Cautivado por la ALEGRIA

La autobiografía que C.S. Lewis escribió con el título "Surprised by Joy", narra la historia de su conversión de ateo a cristiano anglicano. Con la honradez que le caracteriza, abre de par en par su alma, sin elevaciones espirituales ni sentimentalismos. Su recorrido es un recorrido guiado por un afecto razonable o por una razón afectiva, nada más humano pues son dos elementos constitutivos de la libertad. El momento de la conversión, o mejor, el momento en que toma conciencia de su conversión, es descrito como el momento de la máxima libertad de un hombre frente a su destino, frente a Dios y frente a sí mismo. La fe, sin que lo diga explícitamente, se define como el reconocimiento, caer en la cuenta, no solo de la existencia de Dios, sino de Su presencia discreta en la vida de todo hombre, nada que ver con un salto en el vacío, una exaltación emotiva o una firme convicción, sino más bien, la rendición frente a la evidencia. Su lectura me provocó algunas de las reflexiones que ahora comparto.

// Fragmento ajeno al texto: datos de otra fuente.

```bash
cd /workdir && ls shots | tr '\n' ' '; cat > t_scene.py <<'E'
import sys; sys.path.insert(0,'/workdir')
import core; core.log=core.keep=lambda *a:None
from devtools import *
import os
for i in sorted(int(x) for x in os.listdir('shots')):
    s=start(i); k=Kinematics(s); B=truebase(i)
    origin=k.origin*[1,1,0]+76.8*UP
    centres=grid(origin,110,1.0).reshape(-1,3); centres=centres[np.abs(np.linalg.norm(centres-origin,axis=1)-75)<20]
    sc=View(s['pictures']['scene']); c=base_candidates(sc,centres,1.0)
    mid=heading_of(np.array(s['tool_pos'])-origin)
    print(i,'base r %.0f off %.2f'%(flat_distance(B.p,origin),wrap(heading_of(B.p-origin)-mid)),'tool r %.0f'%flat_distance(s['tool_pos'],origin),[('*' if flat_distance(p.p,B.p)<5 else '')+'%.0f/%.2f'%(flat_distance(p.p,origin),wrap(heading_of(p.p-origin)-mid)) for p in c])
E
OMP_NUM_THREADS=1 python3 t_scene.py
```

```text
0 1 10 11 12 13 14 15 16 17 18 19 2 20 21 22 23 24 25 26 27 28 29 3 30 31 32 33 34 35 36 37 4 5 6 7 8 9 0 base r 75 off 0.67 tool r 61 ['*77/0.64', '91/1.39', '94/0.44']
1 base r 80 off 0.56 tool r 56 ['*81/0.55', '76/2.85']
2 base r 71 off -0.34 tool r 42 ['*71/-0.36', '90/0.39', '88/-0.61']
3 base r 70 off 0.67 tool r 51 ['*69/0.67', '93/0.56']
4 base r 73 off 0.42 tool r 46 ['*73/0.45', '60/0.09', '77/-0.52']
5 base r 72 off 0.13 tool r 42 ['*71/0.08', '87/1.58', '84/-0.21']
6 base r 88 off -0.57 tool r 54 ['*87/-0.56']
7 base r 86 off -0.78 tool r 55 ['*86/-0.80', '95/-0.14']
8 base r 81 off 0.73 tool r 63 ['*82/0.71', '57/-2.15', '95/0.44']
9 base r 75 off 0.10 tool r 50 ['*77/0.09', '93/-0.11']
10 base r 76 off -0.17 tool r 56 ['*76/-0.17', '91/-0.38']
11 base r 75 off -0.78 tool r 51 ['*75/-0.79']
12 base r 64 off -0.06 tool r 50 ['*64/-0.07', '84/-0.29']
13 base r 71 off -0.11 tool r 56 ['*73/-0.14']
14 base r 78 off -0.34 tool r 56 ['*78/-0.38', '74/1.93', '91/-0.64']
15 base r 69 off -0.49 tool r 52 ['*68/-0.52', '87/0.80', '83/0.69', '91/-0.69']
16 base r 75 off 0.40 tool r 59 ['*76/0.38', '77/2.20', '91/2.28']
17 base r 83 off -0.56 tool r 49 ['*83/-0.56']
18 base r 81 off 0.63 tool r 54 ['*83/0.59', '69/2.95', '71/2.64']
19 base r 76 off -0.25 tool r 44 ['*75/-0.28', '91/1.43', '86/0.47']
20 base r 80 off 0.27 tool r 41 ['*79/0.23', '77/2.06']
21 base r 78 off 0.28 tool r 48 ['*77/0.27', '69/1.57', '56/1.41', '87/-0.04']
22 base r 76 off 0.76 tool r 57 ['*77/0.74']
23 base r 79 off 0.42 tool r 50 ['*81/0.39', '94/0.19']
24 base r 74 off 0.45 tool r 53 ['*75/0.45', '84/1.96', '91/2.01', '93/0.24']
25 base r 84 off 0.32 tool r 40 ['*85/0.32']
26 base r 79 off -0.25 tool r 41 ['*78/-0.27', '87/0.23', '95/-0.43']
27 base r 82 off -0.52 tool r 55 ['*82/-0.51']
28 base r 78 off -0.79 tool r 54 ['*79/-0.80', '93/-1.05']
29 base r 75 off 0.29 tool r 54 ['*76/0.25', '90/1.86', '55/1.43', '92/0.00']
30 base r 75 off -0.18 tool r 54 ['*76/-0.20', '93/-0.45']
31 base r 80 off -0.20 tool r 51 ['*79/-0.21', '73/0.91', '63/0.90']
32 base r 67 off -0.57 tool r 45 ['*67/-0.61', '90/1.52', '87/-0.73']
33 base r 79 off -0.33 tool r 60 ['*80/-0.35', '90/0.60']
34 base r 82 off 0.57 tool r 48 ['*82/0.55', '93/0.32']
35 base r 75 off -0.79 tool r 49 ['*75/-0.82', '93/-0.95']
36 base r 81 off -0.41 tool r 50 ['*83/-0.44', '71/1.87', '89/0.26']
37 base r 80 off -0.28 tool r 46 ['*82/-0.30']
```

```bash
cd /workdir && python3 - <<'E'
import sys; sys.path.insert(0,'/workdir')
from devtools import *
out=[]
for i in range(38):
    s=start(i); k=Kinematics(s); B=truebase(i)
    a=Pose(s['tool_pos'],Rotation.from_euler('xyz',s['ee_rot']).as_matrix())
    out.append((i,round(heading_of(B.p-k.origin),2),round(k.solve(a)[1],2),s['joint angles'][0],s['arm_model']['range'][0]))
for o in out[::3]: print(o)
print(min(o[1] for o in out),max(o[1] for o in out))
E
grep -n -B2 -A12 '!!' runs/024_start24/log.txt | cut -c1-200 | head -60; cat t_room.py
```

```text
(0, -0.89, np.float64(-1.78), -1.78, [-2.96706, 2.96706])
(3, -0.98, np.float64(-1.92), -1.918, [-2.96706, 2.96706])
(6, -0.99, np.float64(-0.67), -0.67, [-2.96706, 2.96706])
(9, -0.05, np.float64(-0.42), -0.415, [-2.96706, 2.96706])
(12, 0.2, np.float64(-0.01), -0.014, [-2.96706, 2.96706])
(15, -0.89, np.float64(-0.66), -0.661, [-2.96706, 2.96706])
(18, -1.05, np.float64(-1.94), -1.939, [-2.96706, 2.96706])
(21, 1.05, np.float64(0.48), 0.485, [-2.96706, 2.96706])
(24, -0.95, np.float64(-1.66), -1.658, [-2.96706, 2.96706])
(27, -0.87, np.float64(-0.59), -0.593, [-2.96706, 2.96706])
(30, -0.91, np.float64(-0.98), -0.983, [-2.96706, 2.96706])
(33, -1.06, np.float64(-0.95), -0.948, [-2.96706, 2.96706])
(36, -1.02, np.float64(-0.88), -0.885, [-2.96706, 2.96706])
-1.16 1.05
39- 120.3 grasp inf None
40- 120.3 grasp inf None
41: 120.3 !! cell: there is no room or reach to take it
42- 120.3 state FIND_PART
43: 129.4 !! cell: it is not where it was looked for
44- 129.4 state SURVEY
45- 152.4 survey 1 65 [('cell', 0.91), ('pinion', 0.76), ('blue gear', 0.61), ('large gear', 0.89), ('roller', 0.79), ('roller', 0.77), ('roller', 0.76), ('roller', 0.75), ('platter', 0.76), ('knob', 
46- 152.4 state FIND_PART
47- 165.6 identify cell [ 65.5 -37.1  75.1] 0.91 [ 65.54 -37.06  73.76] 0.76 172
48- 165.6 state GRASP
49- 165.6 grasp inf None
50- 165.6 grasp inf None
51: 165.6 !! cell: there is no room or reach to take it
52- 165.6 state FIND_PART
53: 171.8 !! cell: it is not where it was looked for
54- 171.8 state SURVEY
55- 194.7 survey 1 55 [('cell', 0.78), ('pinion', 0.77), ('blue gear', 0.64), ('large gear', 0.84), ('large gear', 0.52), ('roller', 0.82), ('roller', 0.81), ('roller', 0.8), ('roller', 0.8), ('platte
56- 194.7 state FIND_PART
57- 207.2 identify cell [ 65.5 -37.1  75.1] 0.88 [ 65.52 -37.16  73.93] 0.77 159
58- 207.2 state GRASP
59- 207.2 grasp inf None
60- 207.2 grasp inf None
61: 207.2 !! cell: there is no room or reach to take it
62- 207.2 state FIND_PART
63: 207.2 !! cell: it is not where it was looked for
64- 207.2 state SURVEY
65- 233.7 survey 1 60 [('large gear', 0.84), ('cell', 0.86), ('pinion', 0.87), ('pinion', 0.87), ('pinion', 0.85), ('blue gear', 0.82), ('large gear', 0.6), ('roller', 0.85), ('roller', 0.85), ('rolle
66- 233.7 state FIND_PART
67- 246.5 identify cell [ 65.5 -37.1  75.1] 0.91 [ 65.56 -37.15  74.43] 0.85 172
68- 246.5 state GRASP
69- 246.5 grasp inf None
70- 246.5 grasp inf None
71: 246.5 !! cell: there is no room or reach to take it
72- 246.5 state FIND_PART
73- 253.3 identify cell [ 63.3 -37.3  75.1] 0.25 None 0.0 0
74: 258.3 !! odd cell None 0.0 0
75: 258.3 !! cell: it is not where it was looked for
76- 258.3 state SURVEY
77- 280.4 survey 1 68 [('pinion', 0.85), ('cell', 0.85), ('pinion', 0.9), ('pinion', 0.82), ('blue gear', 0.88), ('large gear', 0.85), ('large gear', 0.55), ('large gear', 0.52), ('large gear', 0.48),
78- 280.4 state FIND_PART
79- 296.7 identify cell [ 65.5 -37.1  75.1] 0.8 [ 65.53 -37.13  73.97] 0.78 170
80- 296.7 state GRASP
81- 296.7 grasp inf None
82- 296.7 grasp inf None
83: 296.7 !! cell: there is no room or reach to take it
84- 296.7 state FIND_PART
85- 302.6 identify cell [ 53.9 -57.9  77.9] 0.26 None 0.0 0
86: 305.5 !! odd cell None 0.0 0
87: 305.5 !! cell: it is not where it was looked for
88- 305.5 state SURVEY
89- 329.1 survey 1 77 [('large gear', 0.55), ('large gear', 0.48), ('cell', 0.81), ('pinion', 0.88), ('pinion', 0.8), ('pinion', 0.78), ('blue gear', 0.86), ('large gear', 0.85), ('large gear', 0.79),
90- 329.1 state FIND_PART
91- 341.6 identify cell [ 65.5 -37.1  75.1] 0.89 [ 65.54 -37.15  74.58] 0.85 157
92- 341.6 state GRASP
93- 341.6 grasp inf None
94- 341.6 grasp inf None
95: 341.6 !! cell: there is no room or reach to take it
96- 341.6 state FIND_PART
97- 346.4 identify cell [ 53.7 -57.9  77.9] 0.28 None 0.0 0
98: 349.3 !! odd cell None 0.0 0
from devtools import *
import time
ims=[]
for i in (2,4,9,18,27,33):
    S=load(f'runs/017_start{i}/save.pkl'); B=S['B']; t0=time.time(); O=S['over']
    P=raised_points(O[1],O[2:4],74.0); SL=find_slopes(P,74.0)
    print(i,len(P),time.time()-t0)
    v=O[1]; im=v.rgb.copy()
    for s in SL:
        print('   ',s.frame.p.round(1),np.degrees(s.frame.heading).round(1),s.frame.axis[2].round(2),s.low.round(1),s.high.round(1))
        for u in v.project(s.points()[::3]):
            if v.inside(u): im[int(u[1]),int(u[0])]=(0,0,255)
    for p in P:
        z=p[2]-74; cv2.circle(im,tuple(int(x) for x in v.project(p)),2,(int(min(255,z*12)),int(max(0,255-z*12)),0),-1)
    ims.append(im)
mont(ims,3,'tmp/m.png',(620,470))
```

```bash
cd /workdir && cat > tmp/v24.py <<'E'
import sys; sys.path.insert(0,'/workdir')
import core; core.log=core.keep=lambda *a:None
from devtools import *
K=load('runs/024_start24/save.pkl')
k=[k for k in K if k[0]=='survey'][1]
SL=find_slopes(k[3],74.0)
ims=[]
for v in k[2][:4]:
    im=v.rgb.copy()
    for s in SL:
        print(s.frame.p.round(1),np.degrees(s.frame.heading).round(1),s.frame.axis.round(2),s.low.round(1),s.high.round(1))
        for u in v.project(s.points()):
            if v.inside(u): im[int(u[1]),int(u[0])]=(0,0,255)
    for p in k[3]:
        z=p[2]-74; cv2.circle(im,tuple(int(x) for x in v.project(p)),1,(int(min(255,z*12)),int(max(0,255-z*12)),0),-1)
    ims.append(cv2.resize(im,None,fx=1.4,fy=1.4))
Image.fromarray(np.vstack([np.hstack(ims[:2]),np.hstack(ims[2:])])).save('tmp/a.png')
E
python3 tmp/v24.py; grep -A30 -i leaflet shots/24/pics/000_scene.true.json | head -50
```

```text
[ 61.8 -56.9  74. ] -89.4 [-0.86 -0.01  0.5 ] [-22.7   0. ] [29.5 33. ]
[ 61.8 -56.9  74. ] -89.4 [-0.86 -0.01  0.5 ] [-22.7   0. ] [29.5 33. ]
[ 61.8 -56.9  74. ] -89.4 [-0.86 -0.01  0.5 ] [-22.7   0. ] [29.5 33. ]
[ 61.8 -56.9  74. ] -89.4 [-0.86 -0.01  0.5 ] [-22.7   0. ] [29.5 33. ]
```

¿Qué es la Alegría? "...deseo insatisfecho, que es en sí mismo más deseable que cualquier otra satisfacción. Lo llamo Alegría, que aquí es un término técnico y se debe distinguir tanto de Felicidad como de Placer. La Alegría (en mi sentido) tiene una característica, y sólo una...quien la haya experimentado deseará que vuelva...Pero la Alegría nunca está en nuestras manos y el placer a menudo sí." Así describe Lewis desde el inicio la experiencia de la Alegría. Términos como satisfacción, felicidad, placer, experiencia, se revelan cargados una densidad vital renovada. No son solo palabras, son el reconocimiento de un acontecimiento, que la Alegría se nos da como don.

La Alegría es el presentimiento de Algo o Alguien, siempre asociada a la nostalgia, es decir, al deseo de tener de nuevo presente aquello que la provoca. La Alegría no es simple gozo estético, satisfacción placentera o autocomplasencia, es el reconocimiento afectivo de aquello que deseamos.

"No soy yo, sólo soy un recuerdo. ¡Mira! ¡Mira! ¿A qué te recuerdo?" Estas palabras nos recuerdan aquellas de San Agustín en las Confesiones. Lewis reconoce que sólo la presencia del objeto suscita el deseo. De esta forma el deseo es el síntoma, el signo de la presencia de otra cosa. La forma de lo deseado está en el deseo y el deseo nace del objeto que lo provoca. Estas reflexiones lo llevan a reconocer no sólo la existencia del objeto como aquello que despierta el deseo, sino la existencia y la presencia de Otro que constantemente suscita el Deseo, el anhelo y ansia de cumplimiento, realización o felicidad.

¿Por qué deseamos? ¿Por qué esperamos? Lewis descubre en la dinámica del deseo la discreta presencia del Misterio, de Dios. Toda la realidad está llena de su presencia, la suave brisa o el furioso batir de las olas, el nacimiento de un niño o la muerte de un anciano, la desgracia y miseria de miles de seres humanos y la alegría y serenidad de otros tantos. No hay parte de la realidad, de la experiencia humana que no esté llena de esta Presencia, de este Ser Misterioso que nos atrae y hace que exista el deseo manifestado en diferentes formas: alegría, tristeza, indignación, dicha. Si deseamos es porque existe aquello que deseamos.

La objetividad del Misterio. ¿Cómo reconocer aquello que no se percibe por los sentidos? ¿Cómo afirmar la existencia de aquello que no vemos? ¿Cómo nombrar a Aquel que aún siendo "más objetivo que los cuerpos, porque no está como ellos, revestido por nuestros sentidos", existe? ¿Quién es "el Otro desnudo, sin figura...desconocido, indefinido" y sin embargo deseado?

La experiencia del Misterio, la afirmación de la existencia de Dios, el reconocimiento de que una persona, Jesús de Nazaret, es la imagen, el rostro, la definición, la voz, el gesto y la caricia del Creador, Padre y Señor de la Historia, nos llega a través de quienes lo reconocen y lo hacen presente. No es posible imaginar mayor desproporción entre el Otro, el objeto del deseo, y la forma tan vulgar y prosaica que toma para que podamos reconocerlo.

Esto es la Navidad, el enorme atrevimiento de afirmar que Dios es ese niño que yace en el pesebre. Atrevimiento que solo Dios podía realizar, loco de amor por nosotros hasta hacerse el objeto reconocible de nuestra alegría.